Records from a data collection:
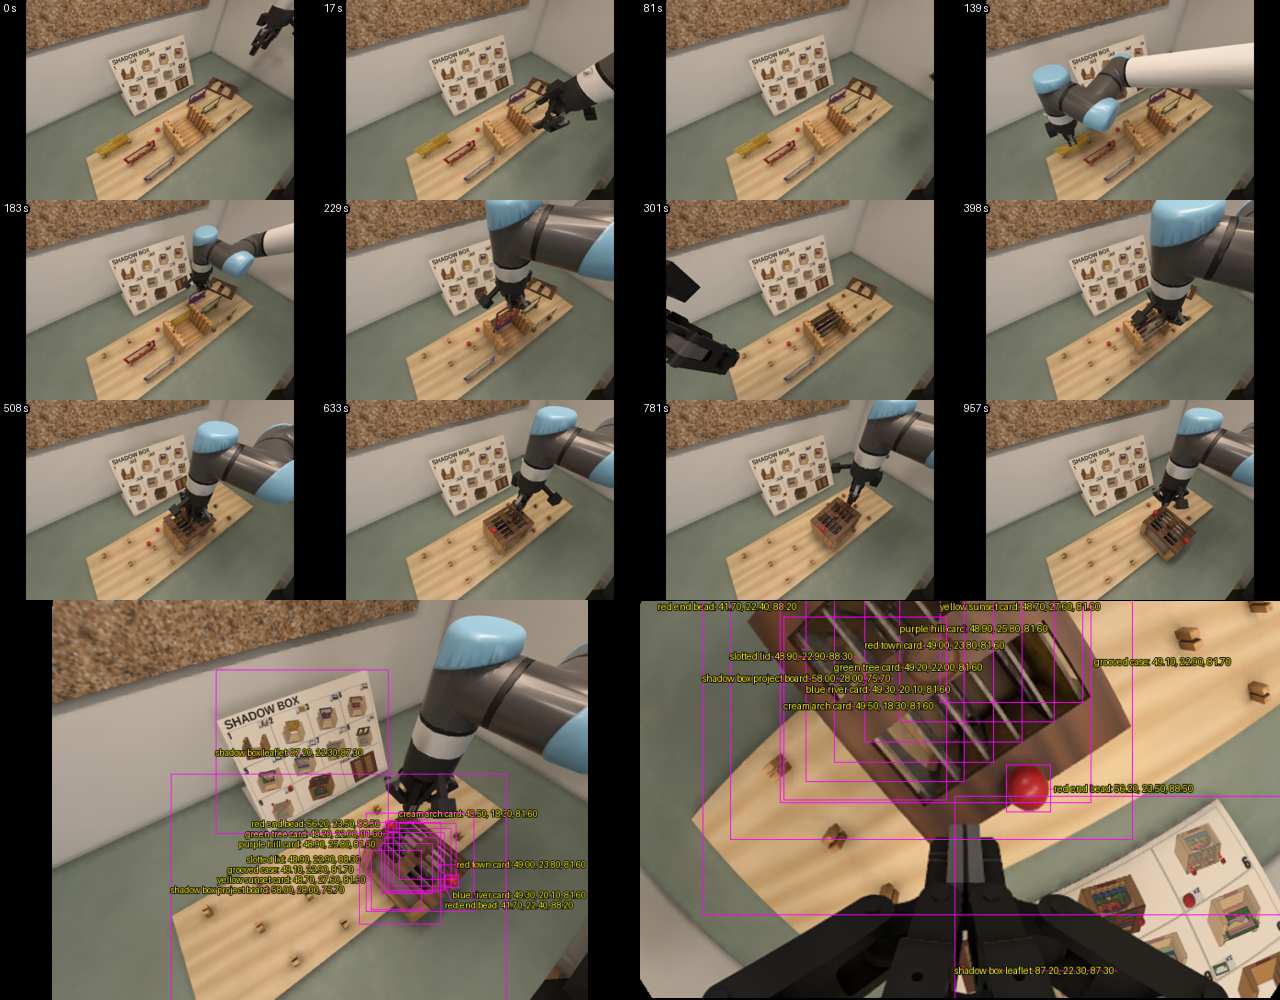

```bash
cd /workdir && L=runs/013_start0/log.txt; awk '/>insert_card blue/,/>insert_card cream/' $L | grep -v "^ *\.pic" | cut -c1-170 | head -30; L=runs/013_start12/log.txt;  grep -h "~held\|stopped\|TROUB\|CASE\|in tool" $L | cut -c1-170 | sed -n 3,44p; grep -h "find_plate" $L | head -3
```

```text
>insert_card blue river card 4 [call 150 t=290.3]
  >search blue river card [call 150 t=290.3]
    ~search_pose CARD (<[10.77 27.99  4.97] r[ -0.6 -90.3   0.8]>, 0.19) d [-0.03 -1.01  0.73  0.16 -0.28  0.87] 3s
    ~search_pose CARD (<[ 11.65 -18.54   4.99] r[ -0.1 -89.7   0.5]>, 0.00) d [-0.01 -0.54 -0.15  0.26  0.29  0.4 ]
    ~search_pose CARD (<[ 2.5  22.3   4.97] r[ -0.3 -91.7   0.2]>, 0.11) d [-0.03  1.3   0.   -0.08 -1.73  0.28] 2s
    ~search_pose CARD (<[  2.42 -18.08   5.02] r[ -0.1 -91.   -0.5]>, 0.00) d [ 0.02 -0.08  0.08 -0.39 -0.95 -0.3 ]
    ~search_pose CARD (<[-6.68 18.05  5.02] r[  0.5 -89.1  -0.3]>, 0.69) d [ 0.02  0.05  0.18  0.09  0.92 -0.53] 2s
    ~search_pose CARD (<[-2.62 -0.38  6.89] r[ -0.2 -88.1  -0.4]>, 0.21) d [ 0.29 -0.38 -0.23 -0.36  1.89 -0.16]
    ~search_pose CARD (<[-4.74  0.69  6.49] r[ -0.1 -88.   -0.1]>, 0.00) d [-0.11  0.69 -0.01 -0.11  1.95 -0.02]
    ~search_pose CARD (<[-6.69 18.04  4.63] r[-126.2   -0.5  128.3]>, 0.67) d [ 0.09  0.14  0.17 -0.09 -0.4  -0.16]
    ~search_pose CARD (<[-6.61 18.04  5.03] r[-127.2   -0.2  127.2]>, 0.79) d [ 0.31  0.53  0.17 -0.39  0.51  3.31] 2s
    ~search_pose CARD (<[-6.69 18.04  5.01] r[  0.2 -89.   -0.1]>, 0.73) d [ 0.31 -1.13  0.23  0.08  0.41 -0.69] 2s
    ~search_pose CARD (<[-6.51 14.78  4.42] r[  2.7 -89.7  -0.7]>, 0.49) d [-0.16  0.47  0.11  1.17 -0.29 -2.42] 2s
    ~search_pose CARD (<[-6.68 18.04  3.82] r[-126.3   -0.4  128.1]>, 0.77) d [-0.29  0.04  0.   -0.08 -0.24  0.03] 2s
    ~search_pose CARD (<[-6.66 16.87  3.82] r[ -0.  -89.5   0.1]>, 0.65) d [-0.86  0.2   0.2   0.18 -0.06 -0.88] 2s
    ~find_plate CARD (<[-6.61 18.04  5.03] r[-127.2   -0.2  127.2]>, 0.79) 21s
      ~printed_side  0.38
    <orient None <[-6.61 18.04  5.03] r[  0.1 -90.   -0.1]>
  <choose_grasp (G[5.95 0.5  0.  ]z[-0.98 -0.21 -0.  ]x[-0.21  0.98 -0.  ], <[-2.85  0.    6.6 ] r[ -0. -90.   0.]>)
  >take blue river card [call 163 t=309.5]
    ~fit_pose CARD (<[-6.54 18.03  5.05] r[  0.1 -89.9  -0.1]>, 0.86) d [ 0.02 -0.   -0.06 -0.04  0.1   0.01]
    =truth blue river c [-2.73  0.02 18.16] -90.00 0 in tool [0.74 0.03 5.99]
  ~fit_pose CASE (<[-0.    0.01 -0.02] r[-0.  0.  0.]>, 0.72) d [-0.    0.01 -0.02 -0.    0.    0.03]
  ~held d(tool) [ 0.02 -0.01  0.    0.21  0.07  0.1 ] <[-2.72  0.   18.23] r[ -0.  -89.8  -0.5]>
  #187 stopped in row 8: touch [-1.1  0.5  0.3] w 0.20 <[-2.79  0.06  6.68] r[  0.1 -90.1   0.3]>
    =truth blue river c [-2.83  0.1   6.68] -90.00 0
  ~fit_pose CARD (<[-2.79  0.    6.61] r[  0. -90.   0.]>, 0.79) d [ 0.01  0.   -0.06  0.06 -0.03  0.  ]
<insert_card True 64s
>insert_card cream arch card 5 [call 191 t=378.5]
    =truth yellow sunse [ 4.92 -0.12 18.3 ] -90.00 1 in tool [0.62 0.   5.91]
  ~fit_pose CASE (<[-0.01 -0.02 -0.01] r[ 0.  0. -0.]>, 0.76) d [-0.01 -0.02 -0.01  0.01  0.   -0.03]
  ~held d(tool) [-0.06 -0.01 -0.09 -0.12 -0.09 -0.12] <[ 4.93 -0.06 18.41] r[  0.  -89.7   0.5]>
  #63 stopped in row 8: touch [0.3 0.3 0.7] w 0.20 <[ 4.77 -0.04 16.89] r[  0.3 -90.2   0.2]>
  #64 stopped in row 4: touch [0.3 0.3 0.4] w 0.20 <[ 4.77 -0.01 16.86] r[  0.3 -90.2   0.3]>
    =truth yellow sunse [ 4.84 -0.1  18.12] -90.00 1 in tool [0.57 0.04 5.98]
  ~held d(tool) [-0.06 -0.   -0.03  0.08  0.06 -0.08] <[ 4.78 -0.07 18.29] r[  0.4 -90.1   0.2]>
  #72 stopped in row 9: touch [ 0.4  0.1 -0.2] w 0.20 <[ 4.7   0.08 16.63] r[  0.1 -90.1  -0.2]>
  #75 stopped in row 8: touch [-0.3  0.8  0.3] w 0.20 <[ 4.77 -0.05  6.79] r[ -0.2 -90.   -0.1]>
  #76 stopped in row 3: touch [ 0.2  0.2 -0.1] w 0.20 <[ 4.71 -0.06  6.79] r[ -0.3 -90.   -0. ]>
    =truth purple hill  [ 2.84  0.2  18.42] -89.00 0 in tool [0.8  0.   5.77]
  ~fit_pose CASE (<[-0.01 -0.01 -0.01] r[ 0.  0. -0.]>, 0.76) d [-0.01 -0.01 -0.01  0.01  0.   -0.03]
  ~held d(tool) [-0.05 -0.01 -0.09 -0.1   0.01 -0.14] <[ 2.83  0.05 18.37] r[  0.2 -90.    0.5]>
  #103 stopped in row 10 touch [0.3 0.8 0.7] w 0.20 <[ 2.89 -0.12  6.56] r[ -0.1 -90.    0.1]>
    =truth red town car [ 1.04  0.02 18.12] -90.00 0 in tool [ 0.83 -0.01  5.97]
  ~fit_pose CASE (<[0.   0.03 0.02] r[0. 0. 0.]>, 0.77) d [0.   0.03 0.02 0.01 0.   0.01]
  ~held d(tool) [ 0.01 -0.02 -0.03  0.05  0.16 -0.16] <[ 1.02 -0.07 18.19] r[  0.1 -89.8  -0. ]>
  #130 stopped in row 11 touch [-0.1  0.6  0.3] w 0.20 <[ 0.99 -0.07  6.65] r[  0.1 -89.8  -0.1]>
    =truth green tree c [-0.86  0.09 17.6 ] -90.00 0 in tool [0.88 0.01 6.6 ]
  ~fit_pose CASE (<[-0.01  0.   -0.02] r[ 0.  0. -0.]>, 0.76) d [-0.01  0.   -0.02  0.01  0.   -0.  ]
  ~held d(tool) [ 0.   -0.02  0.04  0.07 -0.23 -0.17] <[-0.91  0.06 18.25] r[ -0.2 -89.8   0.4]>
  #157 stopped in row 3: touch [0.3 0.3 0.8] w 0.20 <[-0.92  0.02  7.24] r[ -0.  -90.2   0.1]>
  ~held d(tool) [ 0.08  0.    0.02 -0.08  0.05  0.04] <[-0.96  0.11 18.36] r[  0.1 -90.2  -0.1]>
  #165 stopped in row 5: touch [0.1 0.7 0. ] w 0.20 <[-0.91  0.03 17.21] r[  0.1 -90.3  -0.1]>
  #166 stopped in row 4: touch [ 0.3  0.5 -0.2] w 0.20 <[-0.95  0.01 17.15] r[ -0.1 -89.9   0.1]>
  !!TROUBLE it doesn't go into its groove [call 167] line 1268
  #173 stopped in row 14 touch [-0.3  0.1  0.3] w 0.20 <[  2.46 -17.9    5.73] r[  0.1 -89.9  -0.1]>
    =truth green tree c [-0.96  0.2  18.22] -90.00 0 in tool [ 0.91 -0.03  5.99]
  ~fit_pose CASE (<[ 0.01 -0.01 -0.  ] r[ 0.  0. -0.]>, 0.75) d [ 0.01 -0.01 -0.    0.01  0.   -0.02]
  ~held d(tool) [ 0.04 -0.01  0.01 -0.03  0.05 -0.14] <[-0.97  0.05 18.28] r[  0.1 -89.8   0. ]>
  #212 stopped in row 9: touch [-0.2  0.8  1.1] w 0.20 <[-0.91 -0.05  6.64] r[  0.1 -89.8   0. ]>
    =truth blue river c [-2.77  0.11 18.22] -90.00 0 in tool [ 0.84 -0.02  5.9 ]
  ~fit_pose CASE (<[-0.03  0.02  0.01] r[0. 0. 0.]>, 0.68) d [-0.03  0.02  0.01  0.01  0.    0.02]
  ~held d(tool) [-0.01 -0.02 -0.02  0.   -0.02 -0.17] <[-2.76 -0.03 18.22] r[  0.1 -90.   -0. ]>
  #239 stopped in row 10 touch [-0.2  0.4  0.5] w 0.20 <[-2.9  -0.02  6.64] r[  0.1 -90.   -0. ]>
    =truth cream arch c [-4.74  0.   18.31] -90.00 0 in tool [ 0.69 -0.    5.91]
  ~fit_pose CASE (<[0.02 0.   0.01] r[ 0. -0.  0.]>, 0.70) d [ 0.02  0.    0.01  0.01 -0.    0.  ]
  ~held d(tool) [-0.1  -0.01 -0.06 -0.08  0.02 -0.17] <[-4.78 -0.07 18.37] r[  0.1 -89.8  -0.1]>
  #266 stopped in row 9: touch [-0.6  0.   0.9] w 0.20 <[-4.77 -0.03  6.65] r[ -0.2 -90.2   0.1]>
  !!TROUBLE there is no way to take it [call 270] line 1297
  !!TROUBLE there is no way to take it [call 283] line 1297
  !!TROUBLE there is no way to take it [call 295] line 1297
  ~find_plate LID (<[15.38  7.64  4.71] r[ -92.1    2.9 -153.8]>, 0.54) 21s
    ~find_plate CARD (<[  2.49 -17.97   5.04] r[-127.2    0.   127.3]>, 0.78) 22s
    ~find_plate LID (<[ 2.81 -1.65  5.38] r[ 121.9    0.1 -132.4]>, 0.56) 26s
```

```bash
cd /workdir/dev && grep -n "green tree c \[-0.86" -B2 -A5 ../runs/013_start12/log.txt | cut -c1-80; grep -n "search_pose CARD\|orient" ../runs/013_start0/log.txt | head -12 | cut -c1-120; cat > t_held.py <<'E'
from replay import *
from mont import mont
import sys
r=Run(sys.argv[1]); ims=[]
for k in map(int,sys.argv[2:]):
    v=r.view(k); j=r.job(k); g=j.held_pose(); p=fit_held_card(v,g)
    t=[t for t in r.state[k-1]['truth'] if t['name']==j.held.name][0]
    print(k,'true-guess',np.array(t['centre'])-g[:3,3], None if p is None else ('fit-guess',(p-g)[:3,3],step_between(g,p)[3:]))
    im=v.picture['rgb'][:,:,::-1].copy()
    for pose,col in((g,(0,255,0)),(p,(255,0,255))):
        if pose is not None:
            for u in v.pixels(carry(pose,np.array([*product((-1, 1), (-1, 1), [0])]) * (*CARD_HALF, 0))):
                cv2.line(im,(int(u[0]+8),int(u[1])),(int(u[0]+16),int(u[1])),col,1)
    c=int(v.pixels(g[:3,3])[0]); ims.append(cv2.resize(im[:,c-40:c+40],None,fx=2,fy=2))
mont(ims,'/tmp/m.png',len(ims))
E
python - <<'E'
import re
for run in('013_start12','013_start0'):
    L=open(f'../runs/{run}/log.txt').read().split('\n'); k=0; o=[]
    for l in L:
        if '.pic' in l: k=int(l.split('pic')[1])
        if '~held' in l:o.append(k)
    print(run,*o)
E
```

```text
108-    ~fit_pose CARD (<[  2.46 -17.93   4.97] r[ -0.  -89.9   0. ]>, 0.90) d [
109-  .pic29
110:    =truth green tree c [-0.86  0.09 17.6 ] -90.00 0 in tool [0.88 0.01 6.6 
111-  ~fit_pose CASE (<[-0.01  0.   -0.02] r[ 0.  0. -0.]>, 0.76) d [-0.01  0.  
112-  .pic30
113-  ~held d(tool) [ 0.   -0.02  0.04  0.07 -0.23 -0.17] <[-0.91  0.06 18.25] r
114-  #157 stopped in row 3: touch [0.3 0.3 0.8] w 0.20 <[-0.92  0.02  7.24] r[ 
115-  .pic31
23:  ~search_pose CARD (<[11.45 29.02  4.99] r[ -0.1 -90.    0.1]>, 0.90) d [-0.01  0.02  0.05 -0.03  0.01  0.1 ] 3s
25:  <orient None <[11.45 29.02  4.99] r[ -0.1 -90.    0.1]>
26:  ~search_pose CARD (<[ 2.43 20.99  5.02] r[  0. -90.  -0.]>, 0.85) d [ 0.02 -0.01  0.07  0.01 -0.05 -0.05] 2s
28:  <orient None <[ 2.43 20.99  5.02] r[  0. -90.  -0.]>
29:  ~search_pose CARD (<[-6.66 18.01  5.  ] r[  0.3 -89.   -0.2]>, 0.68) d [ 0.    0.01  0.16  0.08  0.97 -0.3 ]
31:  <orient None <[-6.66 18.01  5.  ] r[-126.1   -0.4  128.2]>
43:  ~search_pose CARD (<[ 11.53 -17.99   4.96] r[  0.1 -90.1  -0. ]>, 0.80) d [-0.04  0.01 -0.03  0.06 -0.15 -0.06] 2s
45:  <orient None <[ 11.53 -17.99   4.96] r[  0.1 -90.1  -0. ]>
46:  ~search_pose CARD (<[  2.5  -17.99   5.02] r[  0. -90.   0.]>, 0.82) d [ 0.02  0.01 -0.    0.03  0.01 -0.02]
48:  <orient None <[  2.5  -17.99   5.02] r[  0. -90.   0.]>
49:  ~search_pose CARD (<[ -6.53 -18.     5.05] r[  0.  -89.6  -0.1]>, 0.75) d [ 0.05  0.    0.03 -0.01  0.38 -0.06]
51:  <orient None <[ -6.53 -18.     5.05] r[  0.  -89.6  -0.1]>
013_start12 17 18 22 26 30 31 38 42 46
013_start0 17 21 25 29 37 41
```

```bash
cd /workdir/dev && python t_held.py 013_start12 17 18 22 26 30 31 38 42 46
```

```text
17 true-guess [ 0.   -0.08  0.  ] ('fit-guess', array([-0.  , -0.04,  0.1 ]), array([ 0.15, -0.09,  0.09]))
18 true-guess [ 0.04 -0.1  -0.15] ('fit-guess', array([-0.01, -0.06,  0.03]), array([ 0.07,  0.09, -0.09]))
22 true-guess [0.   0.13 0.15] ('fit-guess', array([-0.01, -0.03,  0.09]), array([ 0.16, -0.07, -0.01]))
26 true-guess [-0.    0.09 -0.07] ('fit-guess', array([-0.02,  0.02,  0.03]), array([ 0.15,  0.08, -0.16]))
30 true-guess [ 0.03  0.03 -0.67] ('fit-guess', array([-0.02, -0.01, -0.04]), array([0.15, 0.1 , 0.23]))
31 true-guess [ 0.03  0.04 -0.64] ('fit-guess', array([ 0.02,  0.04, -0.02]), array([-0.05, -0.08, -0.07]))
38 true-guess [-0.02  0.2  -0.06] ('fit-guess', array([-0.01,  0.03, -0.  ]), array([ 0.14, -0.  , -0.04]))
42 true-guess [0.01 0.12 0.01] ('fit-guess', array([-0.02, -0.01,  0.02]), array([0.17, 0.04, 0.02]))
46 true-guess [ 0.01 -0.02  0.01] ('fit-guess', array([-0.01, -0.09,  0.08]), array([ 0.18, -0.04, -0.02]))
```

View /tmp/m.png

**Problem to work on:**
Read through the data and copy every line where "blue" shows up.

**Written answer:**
cd /workdir && L=runs/013_start0/log.txt; awk '/>insert_card blue/,/>insert_card cream/' $L | grep -v "^ *\.pic" | cut -c1-170 | head -30; L=runs/013_start12/log.txt;  grep -h "~held\|stopped\|TROUB\|CASE\|in tool" $L | cut -c1-170 | sed -n 3,44p; grep -h "find_plate" $L | head -3
>insert_card blue river card 4 [call 150 t=290.3]
  >search blue river card [call 150 t=290.3]
  >take blue river card [call 163 t=309.5]
    =truth blue river c [-2.73  0.02 18.16] -90.00 0 in tool [0.74 0.03 5.99]
    =truth blue river c [-2.83  0.1   6.68] -90.00 0
    =truth blue river c [-2.77  0.11 18.22] -90.00 0 in tool [ 0.84 -0.02  5.9 ]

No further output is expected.